Allo spettacolo è seguito un incontro con gli artisti, moderato da Simona Maria Frigerio, giornalista di «Perinsala», a cui ha preso parte anche Ruby Villarreal, promotrice della petizione #MexicoNosUrge.
La discussione ha integrato molte delle informazioni già fornite dalla performance. Anzitutto per quel che concerne l’individuazione di chi ha operato il sequestro: l’attribuzione ai narcotrafficanti, inizialmente data dalle istituzioni messicane, troverebbe smentita nelle ricerche operate da una commissione indipendente, voluta dai familiari, che avrebbe invece individuato nell’esercito nazionale e nelle forze dell’ordine igualensi i veri responsabili dell’accaduto. Con echi che rinviano alle tante stragi senza nome di cui l’Italia è stata spesso vittima.
La stessa Villarreal ha poi connesso gli accadimenti di Ayotzinapa con il massacro di Tlatelolco (Città del Messico) del 2 ottobre 1968 (in cui rimase ferita anche Oriana Fallaci) e con l’omicidio del giornalista Ruben Espinosa, avvenuto il 31 luglio 2015 a Città del Messico.

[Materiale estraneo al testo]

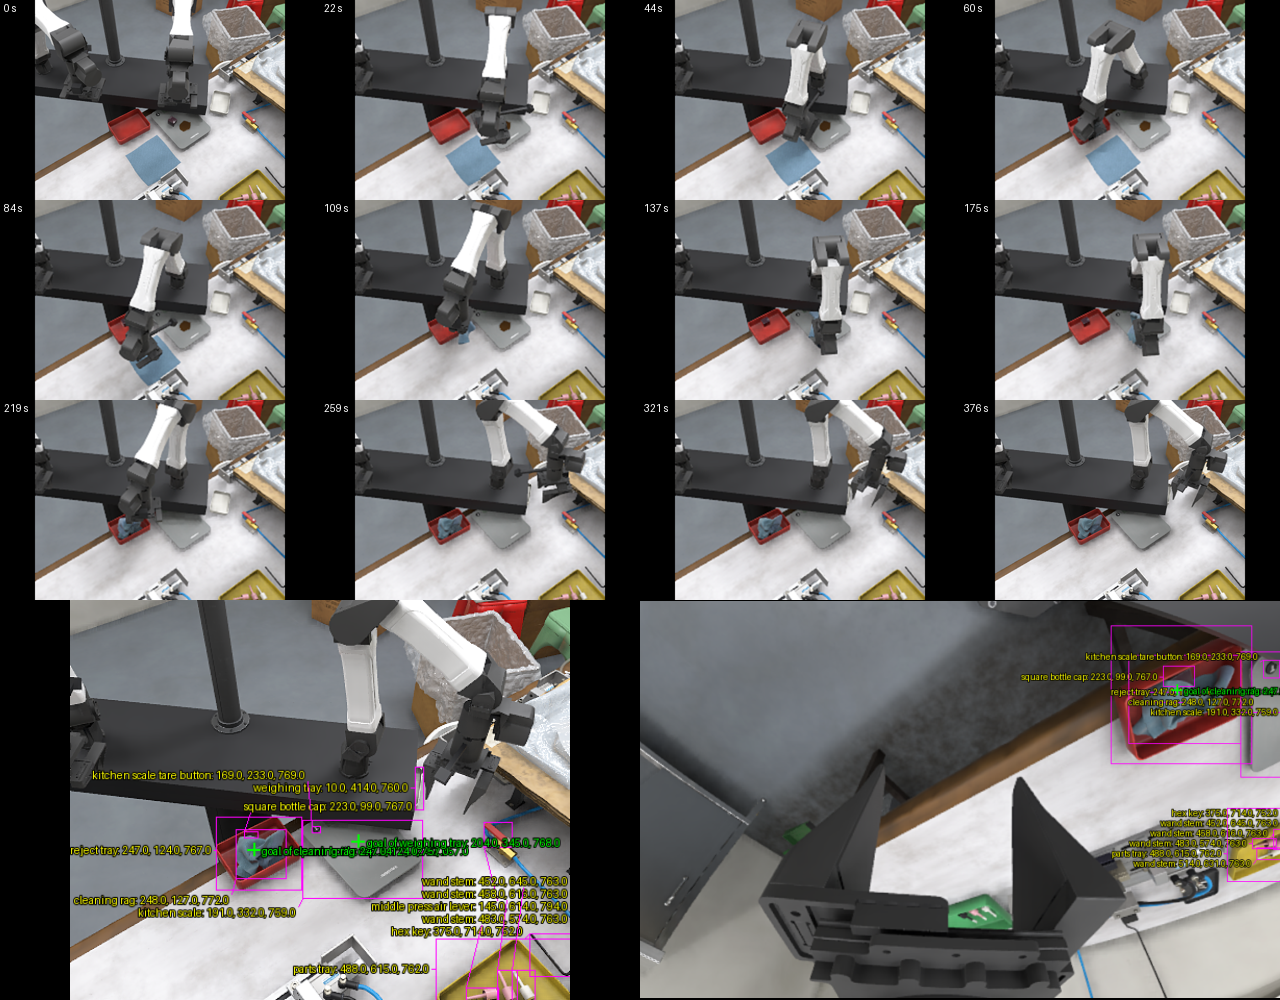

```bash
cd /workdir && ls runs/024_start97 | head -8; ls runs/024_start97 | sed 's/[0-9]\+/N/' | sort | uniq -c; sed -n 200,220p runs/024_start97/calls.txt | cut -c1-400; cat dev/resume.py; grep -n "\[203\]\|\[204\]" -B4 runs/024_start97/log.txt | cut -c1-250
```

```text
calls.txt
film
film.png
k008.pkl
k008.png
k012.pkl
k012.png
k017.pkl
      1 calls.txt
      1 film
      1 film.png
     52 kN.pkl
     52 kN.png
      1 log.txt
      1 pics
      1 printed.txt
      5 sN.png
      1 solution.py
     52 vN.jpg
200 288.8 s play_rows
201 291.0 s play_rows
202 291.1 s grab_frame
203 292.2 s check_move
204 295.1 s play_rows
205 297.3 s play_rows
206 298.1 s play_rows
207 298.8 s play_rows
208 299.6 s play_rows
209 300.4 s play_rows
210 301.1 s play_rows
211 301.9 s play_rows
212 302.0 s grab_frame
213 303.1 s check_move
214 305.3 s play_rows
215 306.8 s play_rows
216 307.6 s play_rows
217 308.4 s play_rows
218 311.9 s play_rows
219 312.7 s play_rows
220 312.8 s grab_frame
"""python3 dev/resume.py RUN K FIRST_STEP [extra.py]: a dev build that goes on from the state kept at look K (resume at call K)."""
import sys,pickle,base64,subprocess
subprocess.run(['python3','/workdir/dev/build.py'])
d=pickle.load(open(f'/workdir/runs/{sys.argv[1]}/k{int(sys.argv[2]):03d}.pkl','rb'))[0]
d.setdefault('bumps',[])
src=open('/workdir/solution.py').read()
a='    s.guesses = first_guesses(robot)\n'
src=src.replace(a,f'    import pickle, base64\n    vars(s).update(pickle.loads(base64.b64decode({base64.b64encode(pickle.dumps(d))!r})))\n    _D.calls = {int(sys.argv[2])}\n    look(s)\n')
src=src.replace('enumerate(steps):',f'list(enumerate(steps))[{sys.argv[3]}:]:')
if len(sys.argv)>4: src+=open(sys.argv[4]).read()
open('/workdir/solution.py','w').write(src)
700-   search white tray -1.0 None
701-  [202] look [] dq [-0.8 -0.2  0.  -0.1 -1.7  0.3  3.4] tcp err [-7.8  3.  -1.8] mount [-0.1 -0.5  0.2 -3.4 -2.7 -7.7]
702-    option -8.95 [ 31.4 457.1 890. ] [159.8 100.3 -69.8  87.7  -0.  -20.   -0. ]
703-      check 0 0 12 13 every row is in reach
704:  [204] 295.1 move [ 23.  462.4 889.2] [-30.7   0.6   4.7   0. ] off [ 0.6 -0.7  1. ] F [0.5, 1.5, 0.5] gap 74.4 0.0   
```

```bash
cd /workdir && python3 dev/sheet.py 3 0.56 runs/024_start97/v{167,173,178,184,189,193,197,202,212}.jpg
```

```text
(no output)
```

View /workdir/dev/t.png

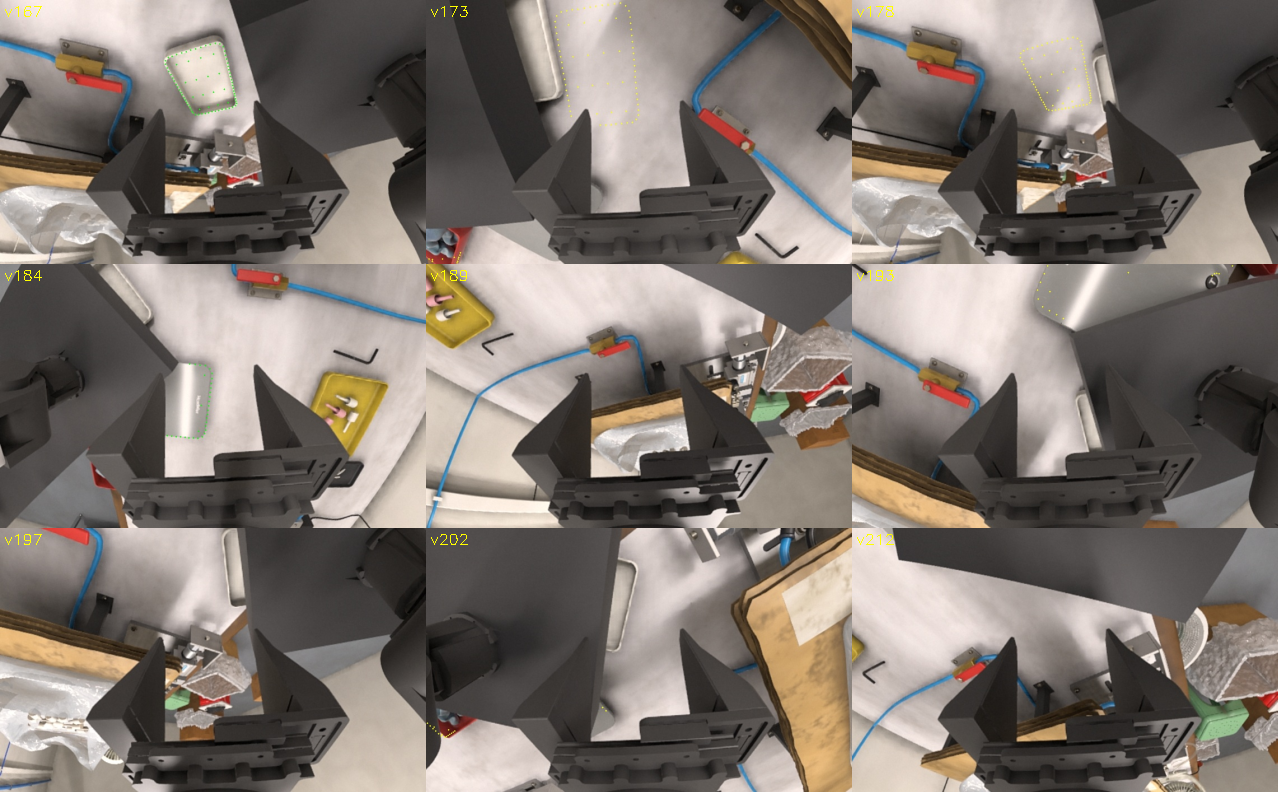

Fuggito, assieme all’attivista Nadia Vera, dallo Stato di Veracruz, in cui si trovava a documentare le violenze subite dalle opposizioni politiche al governo di Javier Duarte de Ochoa, Espinosa è stato raggiunto dai suoi carnefici a Città del Messico e qui ucciso. Quest’ultimo evento ha prodotto una nuova ondata di indignazione: artisti e associazioni, hanno accelerato l’azione di protesta, tentando di coinvolgere anche le istituzioni internazionali. In particolare, oggi si chiede, mediante una petizione, firmata da nomi noti del mondo culturale italiano (Dario Fo, Erri De Luca e molti altri) e presentata in conferenza stampa presso la Camera dei Deputati, che vengano sospesi tutti i rapporti politici e commerciali (embargo contro gli investimenti e chiusura delle Ambasciate) tra l’Unione Europea e il Messico, così come accade spesso quando la comunità internazionale intende sanzionare uno Stato che viola i diritti umani. Contatti e adesioni: mexiconosurge@gmail.com e www.facebook.com/mexiconosurge.
Per quanto riguarda i 43, la necessità di tener vivo il ricordo e attiva la ricerca, induce a rigettare l’ipotesi della loro morte. È un rifiuto sostenuto, ancora una volta, dai risultati delle perizie operate dalla commissione indipendente su presunti resti ritrovati: risultati che circoscrivono a parte (una falange) di un solo corpo la corrispondenza del DNA di alcune ceneri ritrovate in una fossa comune. Non sarebbe possibile, tuttavia, dichiarare con assoluta certezza che l’intera persona identificata sia stata lì arsa; così come non può considerarsi inequivocabile, per mancanza delle condizioni tecniche e ambientali necessarie, l’incenerimento degli altri in un rogo collettivo situato in quel luogo.
Si rinnova perciò lo slogan: “Vivos los llevaron, vivos los queremos!”.
A questi intensi racconti sono stati intrecciati i commenti degli stessi artisti sulla genesi dello spettacolo. Da un lato la rielaborazione di emozioni personali suscitate dagli eventi, in alcuni casi (Marta Tabacco) anche vissuti personalmente; dall’altro il progetto esteso di un impegno civile mediante l’arte, che ha portato i giovani all’elaborazione di Megalopolis#43 : workshop, Acciòn Global e “[…] atto politico che vuole unirsi alle numerose performance di artisti, studenti e cittadini avvenute in tutto il mondo, per reagire alla sparizione forzata dei 43 studenti messicani di Ayotzinapa”. Il prossimo previsto a Roma dal 6 al 9 ottobre.